The expansion of city-states in Italy

Under the rule of Gian Galeazzo Visconti the city state of Milan reached out and annexed nearly the whole of the Lombard plain. This expansion aroused the apprehension of Venice. As a consequence, the merchants of that city determined to conquer an inland empire which would protect the avenues of trade with central Europe. By 1454 Venice had succeeded in annexing nearly all of northeastern Italy, including the wealthy city of Padua. Nor did the republic of Florence lag behind in the development of expansionist ambitions. At the end of the 14th century all the district of Tuscany had been taken and in 1406 the great mercantile city of Pisa succumbed to Florentine domination.

Italian painting in the Trecento

Of all the arts, painting was undoubtedly supreme. During the initial period of the Trecento, there was only one artist  of distinction, worthy to be compared to Petrarch and Bocaccio in literature. His name was Giotto. With him, painting definitely took on the status of an independent art. Giotto was pre-eminently a naturalist.

Painting in the Quattrocento

It was not till the Quattrocento that Italian Renaissance painting really attained its majority. By this time, the church was no longer the only patron of artists. While subject matter from Biblical history was still commonly employed. The painting of portraits for the purpose of revealing the hidden mysteries of the soul now became popular.

Also, the Quattrocento was characterized by the introduction of painting in oil. The use of the new technique doubtless had much to do with the artistic advance of this period. Since Oil does not dry so quickly as water, the painter could now work more leisurely, taking his time with the more difficult parts of the picture and making corrections if necessary as he went along.

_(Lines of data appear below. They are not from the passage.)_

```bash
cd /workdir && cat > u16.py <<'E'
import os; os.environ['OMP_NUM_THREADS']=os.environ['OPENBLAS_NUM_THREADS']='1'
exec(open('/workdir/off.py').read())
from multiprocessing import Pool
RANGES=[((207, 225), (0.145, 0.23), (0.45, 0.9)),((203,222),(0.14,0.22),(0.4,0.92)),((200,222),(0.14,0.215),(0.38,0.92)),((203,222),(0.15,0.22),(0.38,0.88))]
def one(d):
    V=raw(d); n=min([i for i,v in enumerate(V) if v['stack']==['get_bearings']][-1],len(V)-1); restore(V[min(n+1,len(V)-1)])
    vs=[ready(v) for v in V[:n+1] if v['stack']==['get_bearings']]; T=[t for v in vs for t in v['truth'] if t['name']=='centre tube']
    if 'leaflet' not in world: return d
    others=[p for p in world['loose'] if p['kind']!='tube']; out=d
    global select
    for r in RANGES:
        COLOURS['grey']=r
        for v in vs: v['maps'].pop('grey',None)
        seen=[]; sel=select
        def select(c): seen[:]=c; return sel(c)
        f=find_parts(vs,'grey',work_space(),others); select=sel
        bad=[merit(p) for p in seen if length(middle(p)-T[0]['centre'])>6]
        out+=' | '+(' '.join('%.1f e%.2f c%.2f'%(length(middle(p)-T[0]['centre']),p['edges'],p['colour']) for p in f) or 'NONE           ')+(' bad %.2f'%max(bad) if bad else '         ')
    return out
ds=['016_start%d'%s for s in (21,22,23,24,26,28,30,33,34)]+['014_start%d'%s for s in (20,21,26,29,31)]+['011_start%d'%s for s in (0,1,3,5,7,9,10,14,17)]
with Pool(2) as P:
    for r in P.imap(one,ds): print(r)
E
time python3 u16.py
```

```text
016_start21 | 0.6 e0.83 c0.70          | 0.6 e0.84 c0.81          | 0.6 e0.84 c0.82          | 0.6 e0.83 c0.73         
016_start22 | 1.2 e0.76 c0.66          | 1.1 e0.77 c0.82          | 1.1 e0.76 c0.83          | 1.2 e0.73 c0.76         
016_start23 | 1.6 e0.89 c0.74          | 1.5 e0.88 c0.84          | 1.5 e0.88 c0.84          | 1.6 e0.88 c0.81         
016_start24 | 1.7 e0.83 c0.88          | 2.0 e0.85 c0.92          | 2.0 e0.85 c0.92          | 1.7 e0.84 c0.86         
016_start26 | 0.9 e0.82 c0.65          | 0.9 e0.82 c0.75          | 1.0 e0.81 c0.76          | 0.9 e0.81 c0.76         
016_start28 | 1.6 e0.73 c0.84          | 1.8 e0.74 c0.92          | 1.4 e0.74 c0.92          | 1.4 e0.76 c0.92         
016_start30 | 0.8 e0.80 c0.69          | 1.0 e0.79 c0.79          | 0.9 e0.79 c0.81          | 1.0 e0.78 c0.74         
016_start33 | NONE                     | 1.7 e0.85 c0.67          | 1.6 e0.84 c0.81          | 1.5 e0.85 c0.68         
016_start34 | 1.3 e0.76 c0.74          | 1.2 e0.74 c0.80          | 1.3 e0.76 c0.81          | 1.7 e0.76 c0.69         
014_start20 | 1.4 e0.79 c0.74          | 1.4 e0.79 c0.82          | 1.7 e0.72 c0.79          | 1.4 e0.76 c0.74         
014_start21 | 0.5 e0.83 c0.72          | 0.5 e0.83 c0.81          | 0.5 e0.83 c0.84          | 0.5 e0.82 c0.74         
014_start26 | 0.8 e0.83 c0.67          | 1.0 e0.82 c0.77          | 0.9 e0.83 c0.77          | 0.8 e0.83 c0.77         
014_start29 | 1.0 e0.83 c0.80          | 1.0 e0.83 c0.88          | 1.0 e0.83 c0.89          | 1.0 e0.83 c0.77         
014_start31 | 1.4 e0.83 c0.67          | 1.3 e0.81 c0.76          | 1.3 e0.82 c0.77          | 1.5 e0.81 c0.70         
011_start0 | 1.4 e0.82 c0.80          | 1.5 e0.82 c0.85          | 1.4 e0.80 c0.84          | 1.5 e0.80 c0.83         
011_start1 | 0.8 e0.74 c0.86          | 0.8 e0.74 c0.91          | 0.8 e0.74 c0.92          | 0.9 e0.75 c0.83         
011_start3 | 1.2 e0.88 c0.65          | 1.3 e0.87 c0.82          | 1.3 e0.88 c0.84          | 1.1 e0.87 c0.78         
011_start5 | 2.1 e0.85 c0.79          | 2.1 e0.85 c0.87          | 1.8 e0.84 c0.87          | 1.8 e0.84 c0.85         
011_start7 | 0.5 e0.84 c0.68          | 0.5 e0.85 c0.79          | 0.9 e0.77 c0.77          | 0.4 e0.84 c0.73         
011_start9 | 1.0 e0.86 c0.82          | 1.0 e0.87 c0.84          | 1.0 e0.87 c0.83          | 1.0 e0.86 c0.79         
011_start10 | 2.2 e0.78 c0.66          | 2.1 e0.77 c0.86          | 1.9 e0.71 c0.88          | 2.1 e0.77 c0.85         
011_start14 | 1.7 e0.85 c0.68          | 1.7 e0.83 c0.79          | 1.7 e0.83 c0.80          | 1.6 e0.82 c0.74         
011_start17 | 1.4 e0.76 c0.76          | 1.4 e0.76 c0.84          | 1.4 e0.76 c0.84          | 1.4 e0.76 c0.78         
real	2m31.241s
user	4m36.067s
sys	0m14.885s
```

Who were the Florentine painters?

Masaccio

 He died at age of twenty-seven, Masaccio inspired the work of Italian painters for a hundred years. He is considered the first of the realists in Renaissance art.

Fra Lippo Lippi

 The best known of the painters who followed directly the paths marked by Masaccio were Fra Lippo Lippi  and Botticelli.

  Fra Lippo Lippi was a member of a religious brotherhood. For his portraits of saints and maddonas he chose as models the ordinary men and women of the city of Florence. Probably his chief contribution to painting was a tradition of psychological analysis. He seems to have been the first to have made the face the mirror of the soul.

Botticelli

   He carried the method of psychological treatment even farther. In spite of his sensitive feeling for nature which led him to paint with such delicate skill the subtle loveliness of youth, the summer sky, and the tender bloom of spring, Botticelli was interested in the spiritual beauty of the soul. He was strongly influenced by Neo-Platonism and dreamed of the reconciliation of pagan and Christian thought.